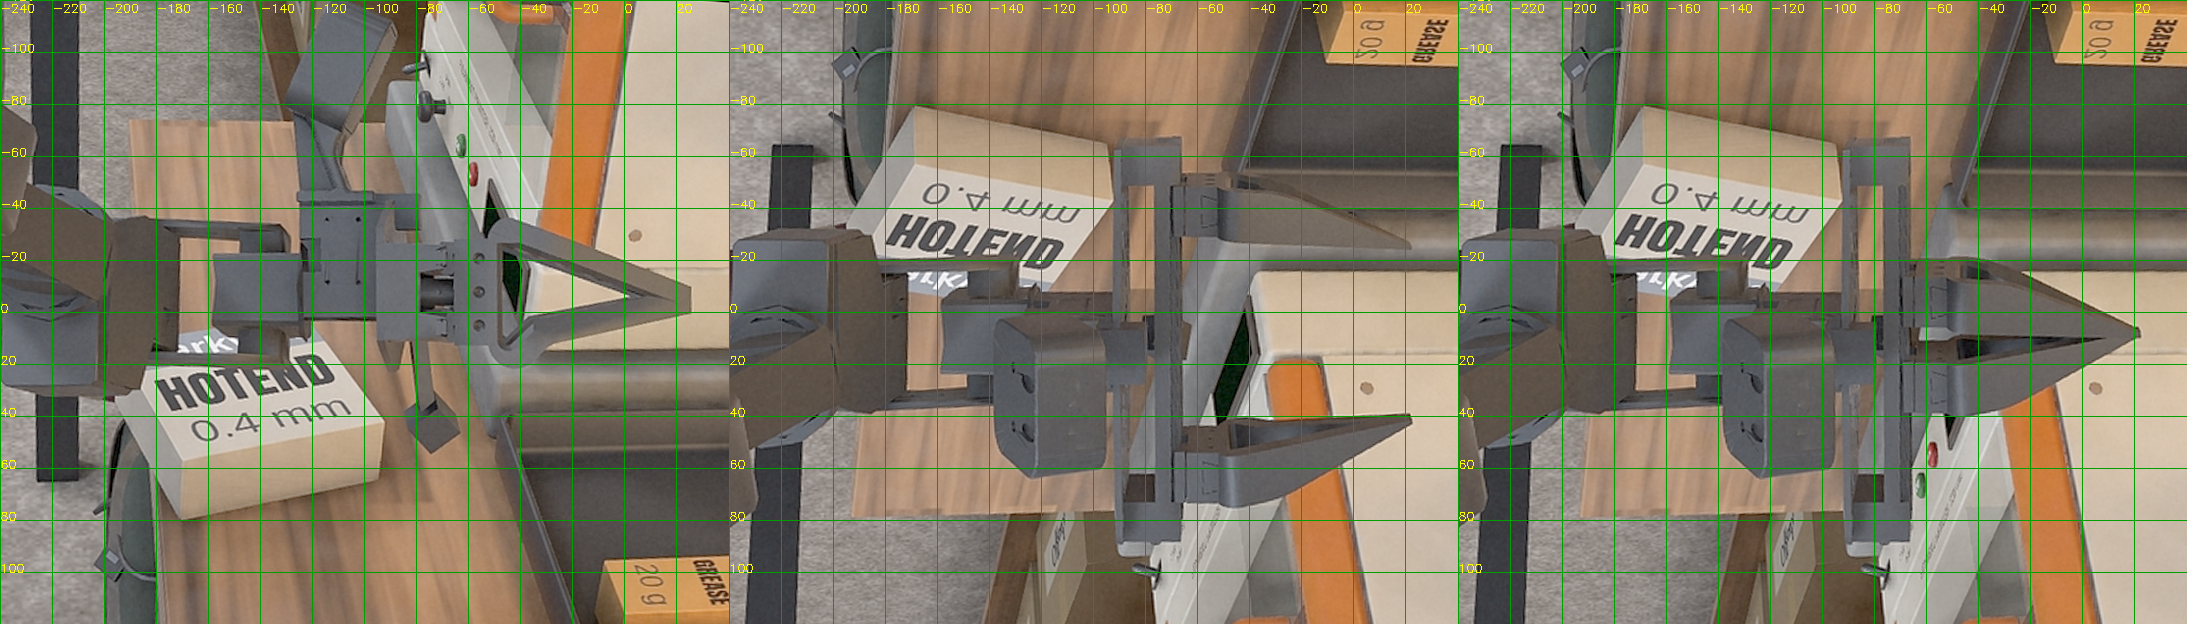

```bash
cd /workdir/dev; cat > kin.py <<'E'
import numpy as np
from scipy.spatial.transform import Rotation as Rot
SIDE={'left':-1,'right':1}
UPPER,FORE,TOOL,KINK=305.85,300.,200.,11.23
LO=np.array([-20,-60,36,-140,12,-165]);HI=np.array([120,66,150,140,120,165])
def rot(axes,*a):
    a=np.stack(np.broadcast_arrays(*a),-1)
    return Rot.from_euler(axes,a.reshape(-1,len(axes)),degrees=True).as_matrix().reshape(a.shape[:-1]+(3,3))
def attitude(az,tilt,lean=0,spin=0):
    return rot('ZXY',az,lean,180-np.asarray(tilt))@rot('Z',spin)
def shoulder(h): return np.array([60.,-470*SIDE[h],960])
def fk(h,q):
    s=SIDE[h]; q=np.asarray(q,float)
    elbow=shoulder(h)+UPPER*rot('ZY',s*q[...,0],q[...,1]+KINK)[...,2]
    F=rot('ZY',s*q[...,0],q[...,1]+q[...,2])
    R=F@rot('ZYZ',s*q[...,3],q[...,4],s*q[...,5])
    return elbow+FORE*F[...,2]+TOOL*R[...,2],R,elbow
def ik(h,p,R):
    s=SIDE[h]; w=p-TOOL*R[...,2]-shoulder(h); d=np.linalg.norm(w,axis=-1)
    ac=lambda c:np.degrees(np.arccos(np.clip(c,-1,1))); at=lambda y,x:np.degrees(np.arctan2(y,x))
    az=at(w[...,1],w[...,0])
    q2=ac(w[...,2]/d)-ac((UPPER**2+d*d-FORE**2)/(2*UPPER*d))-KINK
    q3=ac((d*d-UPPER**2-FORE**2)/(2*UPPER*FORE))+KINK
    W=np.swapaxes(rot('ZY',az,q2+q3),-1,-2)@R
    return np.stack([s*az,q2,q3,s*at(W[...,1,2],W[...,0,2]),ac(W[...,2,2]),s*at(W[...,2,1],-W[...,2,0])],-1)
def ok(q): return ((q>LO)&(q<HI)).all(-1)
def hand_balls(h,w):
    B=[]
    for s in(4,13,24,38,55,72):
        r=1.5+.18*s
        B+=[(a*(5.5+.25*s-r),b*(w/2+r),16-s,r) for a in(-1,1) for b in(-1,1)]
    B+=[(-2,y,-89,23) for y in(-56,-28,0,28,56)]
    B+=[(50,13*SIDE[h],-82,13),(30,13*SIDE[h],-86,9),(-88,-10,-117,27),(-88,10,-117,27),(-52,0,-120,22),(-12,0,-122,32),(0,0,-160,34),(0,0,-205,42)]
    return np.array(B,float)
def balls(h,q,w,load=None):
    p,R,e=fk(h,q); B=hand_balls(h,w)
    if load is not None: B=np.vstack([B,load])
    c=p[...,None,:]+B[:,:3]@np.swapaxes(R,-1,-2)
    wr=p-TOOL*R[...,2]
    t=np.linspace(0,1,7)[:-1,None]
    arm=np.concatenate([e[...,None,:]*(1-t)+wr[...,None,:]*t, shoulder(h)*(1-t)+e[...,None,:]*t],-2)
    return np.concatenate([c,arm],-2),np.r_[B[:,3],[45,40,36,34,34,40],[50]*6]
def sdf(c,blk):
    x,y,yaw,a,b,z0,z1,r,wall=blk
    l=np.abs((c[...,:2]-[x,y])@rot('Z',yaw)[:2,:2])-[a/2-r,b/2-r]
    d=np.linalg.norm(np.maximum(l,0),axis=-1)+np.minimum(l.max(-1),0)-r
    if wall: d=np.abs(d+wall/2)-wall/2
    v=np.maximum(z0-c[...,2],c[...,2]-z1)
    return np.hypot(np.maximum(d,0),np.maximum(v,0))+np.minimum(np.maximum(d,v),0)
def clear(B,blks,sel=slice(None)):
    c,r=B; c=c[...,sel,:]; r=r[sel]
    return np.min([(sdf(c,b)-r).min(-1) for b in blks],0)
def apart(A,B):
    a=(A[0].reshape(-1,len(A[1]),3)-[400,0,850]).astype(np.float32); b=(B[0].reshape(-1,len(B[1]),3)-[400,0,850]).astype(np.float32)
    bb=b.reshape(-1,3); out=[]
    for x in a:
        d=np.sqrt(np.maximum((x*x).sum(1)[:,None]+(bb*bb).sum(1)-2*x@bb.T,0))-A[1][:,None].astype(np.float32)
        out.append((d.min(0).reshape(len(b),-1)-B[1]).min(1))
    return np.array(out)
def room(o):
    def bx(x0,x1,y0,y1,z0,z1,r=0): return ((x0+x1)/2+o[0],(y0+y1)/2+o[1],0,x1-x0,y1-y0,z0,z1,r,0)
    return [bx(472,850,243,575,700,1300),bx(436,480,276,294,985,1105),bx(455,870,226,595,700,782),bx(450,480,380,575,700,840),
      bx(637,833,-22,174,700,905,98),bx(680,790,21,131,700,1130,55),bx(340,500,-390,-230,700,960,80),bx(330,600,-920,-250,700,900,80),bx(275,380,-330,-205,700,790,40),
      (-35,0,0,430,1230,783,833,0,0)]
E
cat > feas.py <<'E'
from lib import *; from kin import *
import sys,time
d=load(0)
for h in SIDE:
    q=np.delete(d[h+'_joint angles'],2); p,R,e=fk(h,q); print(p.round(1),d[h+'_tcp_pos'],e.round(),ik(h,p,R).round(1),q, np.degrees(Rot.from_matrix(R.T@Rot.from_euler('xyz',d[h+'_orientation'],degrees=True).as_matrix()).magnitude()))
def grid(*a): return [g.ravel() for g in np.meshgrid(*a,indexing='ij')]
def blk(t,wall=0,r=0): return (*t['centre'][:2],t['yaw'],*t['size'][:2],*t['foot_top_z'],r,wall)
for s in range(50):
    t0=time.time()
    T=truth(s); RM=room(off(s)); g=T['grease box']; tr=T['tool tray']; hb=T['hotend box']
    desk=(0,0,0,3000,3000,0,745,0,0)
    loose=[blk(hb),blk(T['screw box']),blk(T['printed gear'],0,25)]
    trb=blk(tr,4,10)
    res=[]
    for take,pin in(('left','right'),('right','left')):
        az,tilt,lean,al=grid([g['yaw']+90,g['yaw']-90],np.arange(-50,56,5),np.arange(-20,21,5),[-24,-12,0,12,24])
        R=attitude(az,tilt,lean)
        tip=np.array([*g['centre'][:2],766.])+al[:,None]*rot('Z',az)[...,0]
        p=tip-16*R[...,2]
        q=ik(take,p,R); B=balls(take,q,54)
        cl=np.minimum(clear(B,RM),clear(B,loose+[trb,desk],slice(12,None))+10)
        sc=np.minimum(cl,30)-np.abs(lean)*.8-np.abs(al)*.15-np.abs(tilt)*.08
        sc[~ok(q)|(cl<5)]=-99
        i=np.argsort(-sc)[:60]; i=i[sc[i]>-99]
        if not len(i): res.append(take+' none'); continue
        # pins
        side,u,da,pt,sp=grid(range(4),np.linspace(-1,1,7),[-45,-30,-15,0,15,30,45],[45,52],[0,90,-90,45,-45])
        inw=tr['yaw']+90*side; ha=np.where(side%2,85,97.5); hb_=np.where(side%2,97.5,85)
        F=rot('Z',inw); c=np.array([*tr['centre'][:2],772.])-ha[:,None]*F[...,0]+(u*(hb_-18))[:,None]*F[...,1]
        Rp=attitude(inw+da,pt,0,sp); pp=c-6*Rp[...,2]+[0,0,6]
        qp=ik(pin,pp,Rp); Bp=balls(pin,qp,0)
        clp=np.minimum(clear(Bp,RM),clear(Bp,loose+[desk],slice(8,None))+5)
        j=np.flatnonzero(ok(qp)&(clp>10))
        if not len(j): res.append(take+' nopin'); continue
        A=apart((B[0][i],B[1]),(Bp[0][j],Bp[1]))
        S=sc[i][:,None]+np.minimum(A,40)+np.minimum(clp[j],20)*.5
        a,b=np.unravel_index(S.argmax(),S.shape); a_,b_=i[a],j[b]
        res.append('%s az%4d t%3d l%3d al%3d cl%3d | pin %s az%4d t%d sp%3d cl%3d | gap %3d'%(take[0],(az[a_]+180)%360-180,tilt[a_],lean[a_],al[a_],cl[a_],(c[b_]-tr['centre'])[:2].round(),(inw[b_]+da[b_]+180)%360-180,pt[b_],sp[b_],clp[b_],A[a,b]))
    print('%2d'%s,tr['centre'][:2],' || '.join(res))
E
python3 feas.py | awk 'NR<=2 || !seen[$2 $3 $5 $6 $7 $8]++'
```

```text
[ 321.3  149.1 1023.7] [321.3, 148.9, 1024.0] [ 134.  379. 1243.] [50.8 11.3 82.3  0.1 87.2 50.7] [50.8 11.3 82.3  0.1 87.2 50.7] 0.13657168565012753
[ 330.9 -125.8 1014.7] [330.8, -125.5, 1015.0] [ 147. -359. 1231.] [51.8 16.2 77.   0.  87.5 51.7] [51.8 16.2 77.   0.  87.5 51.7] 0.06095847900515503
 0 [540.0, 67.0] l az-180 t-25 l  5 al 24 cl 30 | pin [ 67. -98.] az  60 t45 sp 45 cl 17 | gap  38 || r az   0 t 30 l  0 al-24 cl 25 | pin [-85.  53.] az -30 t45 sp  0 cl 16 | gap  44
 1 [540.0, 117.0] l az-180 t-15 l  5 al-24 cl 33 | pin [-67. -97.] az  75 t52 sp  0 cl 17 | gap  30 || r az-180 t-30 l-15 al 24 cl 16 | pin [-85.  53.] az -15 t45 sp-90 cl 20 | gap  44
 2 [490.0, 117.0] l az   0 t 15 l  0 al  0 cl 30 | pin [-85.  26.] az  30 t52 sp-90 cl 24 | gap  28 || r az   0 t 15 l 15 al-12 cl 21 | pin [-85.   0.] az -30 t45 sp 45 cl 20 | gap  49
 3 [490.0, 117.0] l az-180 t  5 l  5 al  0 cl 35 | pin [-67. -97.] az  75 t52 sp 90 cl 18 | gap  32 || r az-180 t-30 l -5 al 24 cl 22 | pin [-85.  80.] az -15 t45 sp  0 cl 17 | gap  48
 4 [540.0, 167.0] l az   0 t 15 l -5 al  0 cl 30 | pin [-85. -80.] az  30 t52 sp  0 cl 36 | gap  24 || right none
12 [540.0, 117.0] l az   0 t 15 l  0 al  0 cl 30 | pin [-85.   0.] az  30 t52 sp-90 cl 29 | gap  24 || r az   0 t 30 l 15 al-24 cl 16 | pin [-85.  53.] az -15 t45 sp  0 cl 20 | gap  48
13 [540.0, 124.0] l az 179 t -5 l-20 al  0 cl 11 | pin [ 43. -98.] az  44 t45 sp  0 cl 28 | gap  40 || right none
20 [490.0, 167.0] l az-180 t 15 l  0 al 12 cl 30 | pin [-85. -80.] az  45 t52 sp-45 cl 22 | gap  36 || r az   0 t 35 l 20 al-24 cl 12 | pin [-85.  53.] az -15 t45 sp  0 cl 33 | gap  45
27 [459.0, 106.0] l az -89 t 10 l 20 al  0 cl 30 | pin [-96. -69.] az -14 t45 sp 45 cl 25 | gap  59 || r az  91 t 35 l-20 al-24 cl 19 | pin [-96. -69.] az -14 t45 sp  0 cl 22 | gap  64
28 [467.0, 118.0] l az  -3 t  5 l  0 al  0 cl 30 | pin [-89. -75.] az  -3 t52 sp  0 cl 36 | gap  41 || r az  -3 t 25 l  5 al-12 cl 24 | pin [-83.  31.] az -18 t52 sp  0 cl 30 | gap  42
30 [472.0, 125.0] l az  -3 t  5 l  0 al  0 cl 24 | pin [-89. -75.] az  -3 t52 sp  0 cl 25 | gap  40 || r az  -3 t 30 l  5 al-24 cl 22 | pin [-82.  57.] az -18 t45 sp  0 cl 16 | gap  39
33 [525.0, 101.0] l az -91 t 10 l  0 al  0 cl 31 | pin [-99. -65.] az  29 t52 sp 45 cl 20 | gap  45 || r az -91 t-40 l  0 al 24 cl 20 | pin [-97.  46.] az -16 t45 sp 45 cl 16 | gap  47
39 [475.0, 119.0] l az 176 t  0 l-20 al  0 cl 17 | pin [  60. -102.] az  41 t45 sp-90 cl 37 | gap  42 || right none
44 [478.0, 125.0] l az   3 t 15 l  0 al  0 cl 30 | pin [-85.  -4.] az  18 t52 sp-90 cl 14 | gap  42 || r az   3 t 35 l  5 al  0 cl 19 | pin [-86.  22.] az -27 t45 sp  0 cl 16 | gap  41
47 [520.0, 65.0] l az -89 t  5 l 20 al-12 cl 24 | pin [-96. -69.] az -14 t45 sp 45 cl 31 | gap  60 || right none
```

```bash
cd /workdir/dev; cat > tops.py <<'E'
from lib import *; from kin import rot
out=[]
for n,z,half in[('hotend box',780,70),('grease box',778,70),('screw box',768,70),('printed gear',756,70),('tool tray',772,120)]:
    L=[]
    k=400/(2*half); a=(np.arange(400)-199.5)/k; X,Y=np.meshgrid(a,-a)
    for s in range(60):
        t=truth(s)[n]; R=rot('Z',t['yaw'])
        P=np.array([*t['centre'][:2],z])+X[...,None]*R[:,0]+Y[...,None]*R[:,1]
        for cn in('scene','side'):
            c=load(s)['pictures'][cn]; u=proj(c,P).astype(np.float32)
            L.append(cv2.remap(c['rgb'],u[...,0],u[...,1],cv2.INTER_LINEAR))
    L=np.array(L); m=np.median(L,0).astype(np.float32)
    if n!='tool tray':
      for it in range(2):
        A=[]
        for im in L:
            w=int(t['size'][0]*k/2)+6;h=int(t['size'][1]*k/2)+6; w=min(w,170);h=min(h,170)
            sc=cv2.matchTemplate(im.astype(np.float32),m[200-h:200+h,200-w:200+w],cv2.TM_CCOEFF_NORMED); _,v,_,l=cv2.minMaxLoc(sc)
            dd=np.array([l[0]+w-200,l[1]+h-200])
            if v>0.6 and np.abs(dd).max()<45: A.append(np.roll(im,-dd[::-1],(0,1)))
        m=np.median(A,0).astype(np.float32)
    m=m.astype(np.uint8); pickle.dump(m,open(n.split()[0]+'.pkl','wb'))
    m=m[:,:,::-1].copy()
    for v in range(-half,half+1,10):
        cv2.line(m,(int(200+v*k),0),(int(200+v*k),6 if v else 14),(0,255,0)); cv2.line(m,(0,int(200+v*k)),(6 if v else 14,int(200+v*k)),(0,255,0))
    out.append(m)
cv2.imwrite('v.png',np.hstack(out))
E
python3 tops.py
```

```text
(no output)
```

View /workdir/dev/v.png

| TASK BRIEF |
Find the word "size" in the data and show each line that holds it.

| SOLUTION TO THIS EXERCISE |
def blk(t,wall=0,r=0): return (*t['centre'][:2],t['yaw'],*t['size'][:2],*t['foot_top_z'],r,wall)
            w=int(t['size'][0]*k/2)+6;h=int(t['size'][1]*k/2)+6; w=min(w,170);h=min(h,170)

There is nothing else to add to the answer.